Я больше не мог сносить, что он жив. В моем ящике справа есть нож для бумаг…
— Вы говорите про камеру?
— Никогда больше, — шепнул Торгу. — Для него с этим покончено. И для вас тоже. Вы вскоре начнете делать репортажи на гораздо более значимые темы. Сюжеты, весомее любого, за какой вы когда-либо брались. Вам известно, что Сталин велел расстрелять тринадцать тысяч собственных солдат в Сталинграде во время осады этого великого города? Вы сможете взять у них интервью. Полагаю, вы подойдете к этому ответственному заданию с большим достоинством, чем ваш коллега.

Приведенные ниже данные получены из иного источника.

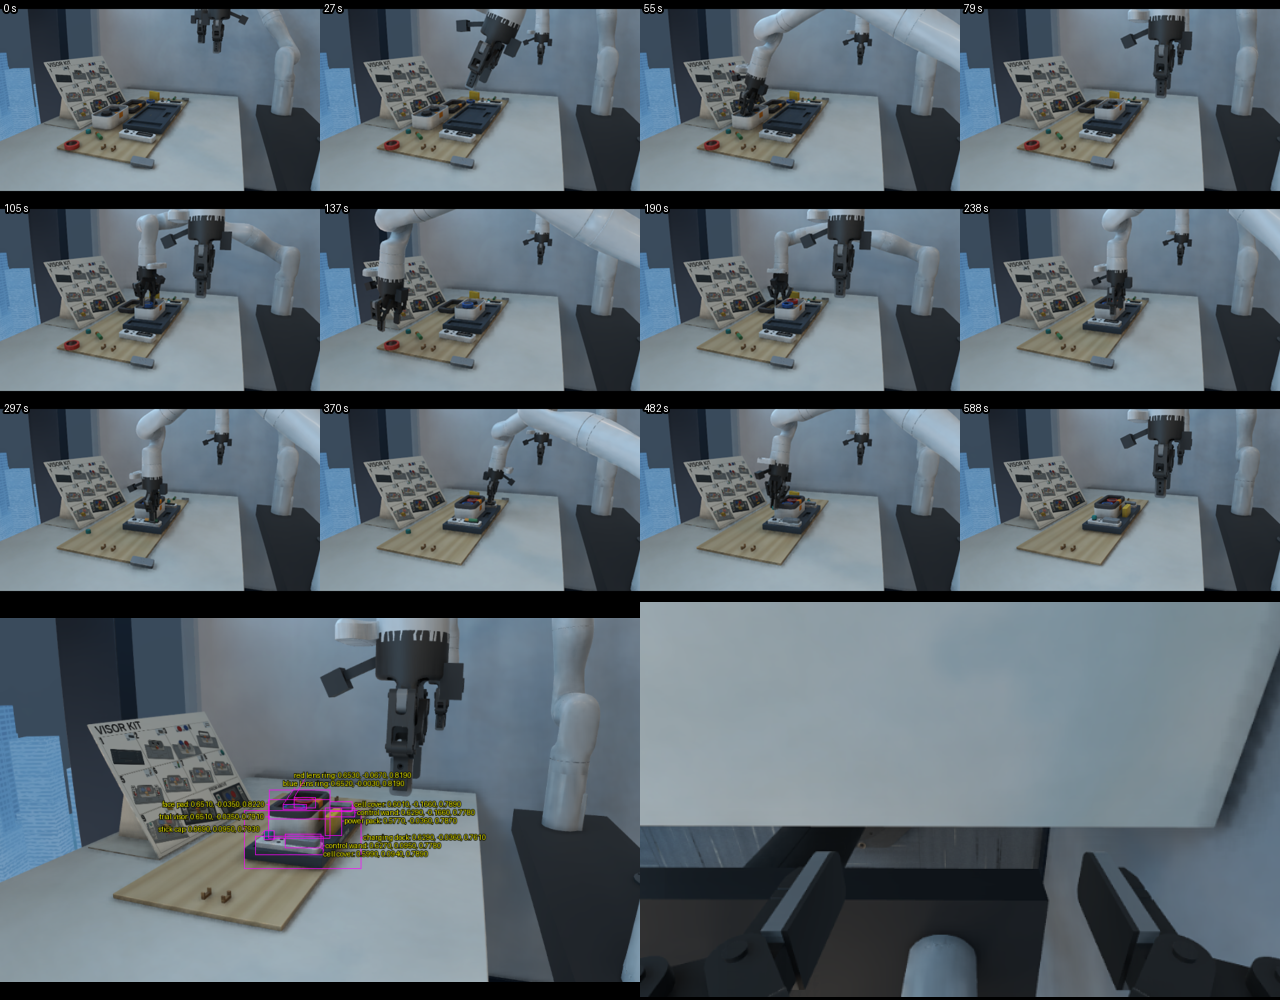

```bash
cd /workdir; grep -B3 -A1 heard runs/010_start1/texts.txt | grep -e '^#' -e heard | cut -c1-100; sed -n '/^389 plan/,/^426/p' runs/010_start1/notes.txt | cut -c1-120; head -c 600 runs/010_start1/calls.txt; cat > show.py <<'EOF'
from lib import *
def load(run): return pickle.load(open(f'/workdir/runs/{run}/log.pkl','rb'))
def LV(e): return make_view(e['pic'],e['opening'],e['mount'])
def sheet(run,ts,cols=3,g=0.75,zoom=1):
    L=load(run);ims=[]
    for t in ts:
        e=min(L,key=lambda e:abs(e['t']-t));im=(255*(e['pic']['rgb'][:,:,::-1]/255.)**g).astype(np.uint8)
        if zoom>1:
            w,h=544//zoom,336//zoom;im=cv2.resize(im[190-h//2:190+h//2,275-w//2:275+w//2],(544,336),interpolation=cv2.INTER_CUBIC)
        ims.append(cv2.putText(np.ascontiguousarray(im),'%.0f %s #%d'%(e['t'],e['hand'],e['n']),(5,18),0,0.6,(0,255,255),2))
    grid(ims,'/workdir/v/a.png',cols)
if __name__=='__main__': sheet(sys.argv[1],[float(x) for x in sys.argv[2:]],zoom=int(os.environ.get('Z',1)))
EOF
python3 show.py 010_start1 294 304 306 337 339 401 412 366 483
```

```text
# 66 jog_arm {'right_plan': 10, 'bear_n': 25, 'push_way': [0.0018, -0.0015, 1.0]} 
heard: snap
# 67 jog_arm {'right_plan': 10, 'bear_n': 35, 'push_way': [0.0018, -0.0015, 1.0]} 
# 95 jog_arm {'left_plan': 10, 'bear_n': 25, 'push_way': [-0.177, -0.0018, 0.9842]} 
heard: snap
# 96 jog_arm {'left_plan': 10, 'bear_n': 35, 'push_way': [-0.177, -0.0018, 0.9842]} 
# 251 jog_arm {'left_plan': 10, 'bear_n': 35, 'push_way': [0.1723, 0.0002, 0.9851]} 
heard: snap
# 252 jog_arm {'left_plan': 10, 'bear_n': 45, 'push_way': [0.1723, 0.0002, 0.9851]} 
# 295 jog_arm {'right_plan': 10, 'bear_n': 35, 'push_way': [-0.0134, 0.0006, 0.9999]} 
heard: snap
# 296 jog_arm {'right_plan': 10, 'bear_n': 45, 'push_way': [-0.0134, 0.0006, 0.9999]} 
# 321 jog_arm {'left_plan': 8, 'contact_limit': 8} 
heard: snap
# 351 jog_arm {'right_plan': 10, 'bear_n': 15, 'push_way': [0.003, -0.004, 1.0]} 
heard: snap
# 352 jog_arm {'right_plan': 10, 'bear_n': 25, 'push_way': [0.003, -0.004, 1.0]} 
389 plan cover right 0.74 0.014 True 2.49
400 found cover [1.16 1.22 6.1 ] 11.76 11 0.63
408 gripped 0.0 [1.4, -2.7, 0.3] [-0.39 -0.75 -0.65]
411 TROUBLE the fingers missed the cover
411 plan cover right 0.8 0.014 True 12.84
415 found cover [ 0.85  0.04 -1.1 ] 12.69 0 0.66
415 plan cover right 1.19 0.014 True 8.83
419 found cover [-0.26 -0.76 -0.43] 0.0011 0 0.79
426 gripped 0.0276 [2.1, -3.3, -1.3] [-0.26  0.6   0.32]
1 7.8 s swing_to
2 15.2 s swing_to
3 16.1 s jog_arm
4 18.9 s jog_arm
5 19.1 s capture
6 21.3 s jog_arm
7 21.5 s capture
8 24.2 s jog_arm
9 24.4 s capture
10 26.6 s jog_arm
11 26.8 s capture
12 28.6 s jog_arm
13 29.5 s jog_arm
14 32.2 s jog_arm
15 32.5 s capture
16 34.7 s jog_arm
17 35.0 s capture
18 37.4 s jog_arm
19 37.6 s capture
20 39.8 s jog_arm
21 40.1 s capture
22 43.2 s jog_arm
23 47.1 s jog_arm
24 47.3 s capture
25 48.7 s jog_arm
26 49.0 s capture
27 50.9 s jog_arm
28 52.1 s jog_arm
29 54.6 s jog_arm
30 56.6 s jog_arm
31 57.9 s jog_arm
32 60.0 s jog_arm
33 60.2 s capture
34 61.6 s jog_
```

Ноги у меня задрожали. Признаюсь, я ему поверил. Мысль об этих интервью и впрямь меня привлекала. Я начал шарить в ящике. Нельзя, чтобы он снова открыл рот. Я сознавал, что если это случится, то грозит мне смертью. У меня же был нож для бумаги, стальной шип. Но я опоздал. Он заговорил. И от его слов руки у меня сковало онемение.
— Кстати, я перемолвился парой слов с вашей двоюродной бабушкой.
— С кем?
— С Эстер, господин фон Тротта. Я виделся с Эстер.
Нож для бумаги обратился в лед, обжег мне пальцы, и я уронил его на стол, опрокинув пластиковый стаканчик с кофе, который разлился по бумагам. Я выглянул в окно кабинета в поисках Пич, в поисках Боба Роджерса, кого угодно, кто бы подтвердил, что я не ослышался. Эстер, моя двоюродная бабушка Эстер, мертва уже больше шестидесяти лет, если быть точным, умерла в июле 1942 года, когда ее и четырех ее детей, включая новорожденного, казнил первый взвод Германского резервного батальона полиции № 101. Моя сестра получила архивы этого батальона от одного историка, старого друга семьи, и со жгучим изумлением мы читали рассказы из первых рук, от самих участников бойни. Разумеется, мы не знали наверняка, как встретила свою смерть Эстер. Ее имя ни разу не упоминалось. Но она и ее семья принадлежали к тем тысяче восьмистам евреям, которые жили в той деревне, и никто больше с тех пор не видел документа, где стояла бы ее подпись или значилось бы ее имя. Ее муж, мой двоюродный дед Иосиф погиб в концентрационном лагере Белжец. Больше мы ничего не знали.
Последовавшее затем явилось оскорблением здравому смыслу. Сейчас я в этом сознаюсь. Но в моем отчете не было бы честности, если бы я солгал. Человек, сидевший на диване в моем кабинете, начал заполнять пробелы в истории, и, готов поклясться на смертном одре, он говорил голосом женщины, которую я никогда не встречал.